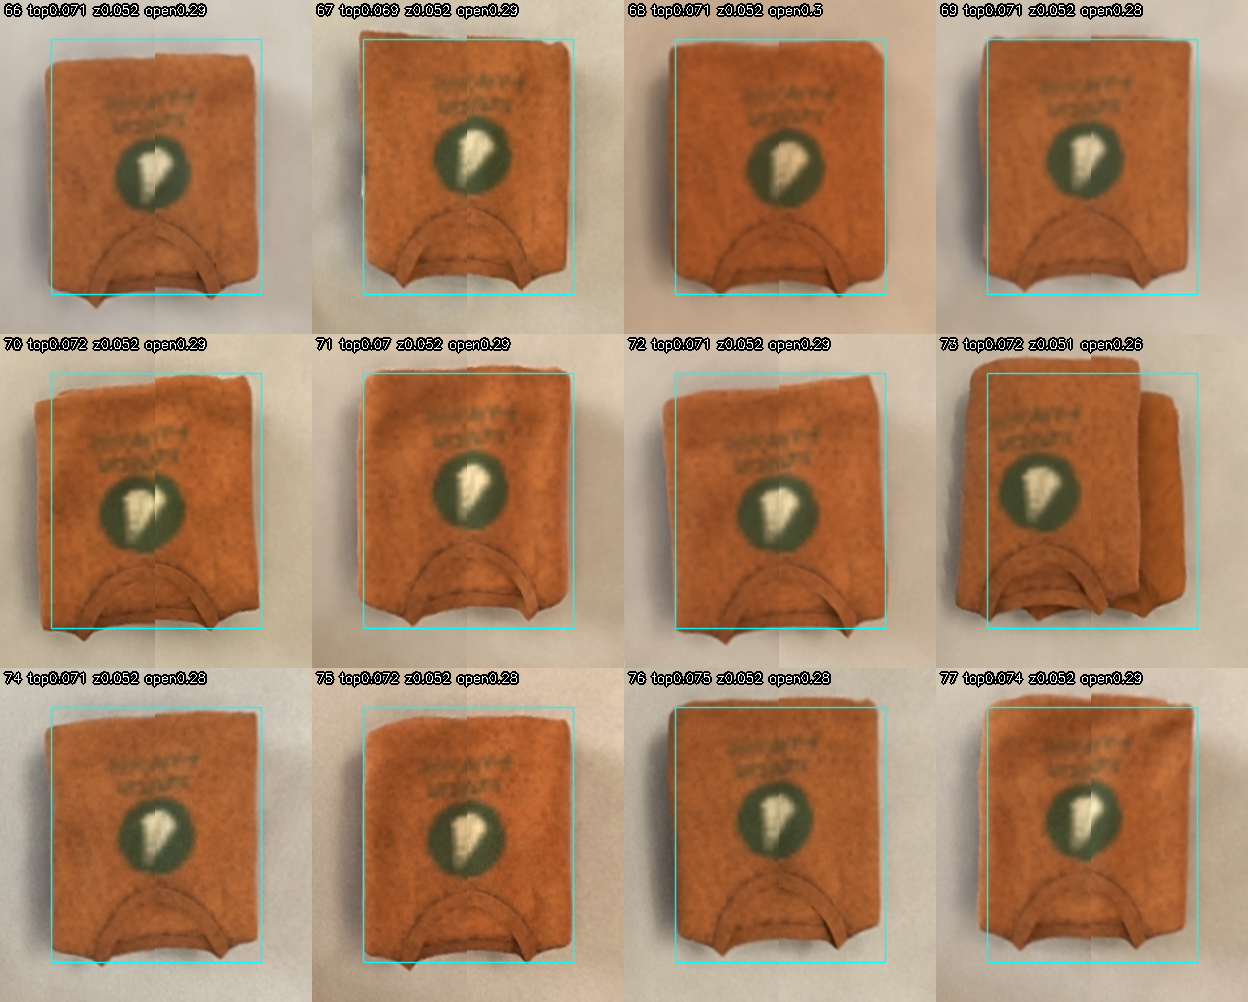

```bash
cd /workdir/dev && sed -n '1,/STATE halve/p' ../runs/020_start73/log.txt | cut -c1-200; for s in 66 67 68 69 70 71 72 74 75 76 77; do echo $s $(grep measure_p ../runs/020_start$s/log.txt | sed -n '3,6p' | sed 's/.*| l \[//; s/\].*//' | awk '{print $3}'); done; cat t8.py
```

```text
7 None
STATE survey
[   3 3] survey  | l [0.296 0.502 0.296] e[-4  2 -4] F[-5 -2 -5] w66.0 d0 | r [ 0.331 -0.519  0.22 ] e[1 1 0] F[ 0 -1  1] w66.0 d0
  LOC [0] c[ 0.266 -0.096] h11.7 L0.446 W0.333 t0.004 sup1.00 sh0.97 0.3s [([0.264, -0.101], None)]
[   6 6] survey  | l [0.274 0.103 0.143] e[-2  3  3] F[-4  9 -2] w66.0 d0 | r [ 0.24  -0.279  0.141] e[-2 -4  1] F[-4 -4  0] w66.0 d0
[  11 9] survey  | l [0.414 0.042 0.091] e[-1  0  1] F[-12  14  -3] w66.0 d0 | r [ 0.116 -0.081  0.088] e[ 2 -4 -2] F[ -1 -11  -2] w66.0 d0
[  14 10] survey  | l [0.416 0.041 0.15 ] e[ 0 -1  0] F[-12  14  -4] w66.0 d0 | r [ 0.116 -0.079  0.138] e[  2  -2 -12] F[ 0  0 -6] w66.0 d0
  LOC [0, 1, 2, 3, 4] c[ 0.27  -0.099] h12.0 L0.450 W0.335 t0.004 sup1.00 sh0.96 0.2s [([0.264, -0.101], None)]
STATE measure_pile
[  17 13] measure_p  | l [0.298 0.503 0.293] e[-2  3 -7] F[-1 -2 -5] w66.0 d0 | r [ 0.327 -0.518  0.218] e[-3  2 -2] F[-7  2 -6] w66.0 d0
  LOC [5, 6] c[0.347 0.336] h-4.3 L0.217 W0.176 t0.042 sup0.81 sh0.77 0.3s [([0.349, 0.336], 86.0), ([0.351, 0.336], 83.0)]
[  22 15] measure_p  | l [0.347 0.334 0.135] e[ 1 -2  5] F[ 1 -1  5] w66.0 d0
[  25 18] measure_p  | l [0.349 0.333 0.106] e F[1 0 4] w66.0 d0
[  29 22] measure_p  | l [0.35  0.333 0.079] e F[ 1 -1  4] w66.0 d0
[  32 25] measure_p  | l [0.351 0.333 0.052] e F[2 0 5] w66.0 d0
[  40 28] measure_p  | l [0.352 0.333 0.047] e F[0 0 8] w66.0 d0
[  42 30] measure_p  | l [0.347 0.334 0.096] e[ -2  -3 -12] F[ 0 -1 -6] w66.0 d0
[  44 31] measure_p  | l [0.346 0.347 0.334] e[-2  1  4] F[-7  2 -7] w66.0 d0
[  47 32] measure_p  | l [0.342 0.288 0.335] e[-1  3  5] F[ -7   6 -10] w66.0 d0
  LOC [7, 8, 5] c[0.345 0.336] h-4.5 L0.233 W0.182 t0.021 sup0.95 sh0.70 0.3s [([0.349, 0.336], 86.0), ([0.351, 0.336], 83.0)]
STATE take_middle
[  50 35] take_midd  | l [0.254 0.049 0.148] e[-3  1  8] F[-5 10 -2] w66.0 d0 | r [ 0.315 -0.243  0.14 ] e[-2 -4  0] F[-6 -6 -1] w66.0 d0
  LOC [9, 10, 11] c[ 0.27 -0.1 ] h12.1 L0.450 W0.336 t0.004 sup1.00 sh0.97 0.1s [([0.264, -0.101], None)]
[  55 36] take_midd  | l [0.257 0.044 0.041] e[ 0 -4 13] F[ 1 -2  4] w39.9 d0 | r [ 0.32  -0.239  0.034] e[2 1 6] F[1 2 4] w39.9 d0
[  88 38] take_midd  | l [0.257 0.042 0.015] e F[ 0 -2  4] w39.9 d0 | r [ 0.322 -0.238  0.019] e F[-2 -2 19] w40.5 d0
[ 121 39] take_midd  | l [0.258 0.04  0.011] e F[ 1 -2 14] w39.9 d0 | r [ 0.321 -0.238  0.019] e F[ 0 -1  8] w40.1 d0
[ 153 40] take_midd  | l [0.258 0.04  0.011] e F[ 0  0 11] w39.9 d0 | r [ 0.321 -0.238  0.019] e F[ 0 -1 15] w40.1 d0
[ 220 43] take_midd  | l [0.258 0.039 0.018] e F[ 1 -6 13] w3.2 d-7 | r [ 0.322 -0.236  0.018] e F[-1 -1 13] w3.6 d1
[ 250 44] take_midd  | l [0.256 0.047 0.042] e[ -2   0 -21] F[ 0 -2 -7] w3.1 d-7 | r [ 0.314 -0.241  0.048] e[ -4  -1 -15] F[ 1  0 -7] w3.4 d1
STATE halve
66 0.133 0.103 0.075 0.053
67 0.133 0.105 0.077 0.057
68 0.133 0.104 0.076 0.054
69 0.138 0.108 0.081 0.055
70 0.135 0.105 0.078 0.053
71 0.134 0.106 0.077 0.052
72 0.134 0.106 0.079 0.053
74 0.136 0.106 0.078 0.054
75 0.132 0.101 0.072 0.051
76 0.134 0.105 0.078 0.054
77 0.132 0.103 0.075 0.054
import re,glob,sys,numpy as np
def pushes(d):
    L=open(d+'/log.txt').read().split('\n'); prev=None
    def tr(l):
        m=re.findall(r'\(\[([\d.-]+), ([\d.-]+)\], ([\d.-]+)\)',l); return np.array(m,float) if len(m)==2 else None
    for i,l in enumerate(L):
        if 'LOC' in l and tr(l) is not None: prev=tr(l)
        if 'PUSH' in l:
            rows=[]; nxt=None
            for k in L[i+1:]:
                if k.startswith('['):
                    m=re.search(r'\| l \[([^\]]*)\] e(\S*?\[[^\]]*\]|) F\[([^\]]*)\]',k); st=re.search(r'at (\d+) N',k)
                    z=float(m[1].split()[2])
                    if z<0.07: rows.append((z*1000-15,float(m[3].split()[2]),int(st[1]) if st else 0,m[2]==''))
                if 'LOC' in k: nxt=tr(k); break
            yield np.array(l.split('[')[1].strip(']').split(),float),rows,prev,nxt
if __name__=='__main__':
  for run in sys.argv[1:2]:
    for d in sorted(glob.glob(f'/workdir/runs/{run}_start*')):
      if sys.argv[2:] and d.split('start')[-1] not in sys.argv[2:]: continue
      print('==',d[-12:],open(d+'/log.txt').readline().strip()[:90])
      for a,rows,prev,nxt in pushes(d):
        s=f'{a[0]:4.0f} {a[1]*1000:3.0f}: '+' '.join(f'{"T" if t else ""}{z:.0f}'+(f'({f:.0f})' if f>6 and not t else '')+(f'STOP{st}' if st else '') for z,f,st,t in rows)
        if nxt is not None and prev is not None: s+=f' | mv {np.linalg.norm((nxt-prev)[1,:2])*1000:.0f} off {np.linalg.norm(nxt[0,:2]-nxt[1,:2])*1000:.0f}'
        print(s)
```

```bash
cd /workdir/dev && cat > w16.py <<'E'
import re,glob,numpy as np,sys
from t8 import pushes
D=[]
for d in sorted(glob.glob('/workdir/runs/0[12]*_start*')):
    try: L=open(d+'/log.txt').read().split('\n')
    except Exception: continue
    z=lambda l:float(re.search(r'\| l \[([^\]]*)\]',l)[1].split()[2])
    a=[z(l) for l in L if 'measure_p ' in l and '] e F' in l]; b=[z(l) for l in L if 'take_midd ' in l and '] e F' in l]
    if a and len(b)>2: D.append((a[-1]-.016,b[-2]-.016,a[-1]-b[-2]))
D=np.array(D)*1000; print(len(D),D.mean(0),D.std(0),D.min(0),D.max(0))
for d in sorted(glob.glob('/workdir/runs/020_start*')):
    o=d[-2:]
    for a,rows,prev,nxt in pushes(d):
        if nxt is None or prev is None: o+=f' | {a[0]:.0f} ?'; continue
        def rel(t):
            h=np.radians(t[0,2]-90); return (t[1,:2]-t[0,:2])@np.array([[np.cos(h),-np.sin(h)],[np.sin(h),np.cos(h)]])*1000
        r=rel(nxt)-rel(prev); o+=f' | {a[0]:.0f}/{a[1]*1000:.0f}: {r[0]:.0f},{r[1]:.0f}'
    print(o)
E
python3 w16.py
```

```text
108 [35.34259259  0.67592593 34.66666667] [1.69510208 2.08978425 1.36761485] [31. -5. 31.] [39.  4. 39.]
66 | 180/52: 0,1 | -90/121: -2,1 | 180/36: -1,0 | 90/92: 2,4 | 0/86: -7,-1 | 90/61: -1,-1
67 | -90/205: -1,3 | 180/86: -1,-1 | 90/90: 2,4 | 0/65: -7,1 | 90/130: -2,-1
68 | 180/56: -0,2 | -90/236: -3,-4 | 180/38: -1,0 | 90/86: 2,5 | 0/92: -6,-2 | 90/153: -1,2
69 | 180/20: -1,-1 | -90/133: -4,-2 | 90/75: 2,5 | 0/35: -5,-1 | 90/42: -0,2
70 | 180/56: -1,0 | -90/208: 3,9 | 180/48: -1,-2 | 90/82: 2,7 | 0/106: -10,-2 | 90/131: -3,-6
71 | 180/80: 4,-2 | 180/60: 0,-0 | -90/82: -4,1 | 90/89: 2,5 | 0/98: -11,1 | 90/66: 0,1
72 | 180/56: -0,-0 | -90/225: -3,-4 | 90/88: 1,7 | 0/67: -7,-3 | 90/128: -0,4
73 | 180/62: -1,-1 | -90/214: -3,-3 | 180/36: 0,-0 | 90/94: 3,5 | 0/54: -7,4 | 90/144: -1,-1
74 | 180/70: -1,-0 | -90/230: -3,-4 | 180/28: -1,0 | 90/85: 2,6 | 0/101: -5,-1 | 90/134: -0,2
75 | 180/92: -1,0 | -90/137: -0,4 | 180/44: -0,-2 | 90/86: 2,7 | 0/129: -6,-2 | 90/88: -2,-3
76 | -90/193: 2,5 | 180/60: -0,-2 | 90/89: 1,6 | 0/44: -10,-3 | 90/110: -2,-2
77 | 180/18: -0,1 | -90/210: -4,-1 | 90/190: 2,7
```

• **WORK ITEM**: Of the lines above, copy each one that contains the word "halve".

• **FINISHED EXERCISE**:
cd /workdir/dev && sed -n '1,/STATE halve/p' ../runs/020_start73/log.txt | cut -c1-200; for s in 66 67 68 69 70 71 72 74 75 76 77; do echo $s $(grep measure_p ../runs/020_start$s/log.txt | sed -n '3,6p' | sed 's/.*| l \[//; s/\].*//' | awk '{print $3}'); done; cat t8.py
STATE halve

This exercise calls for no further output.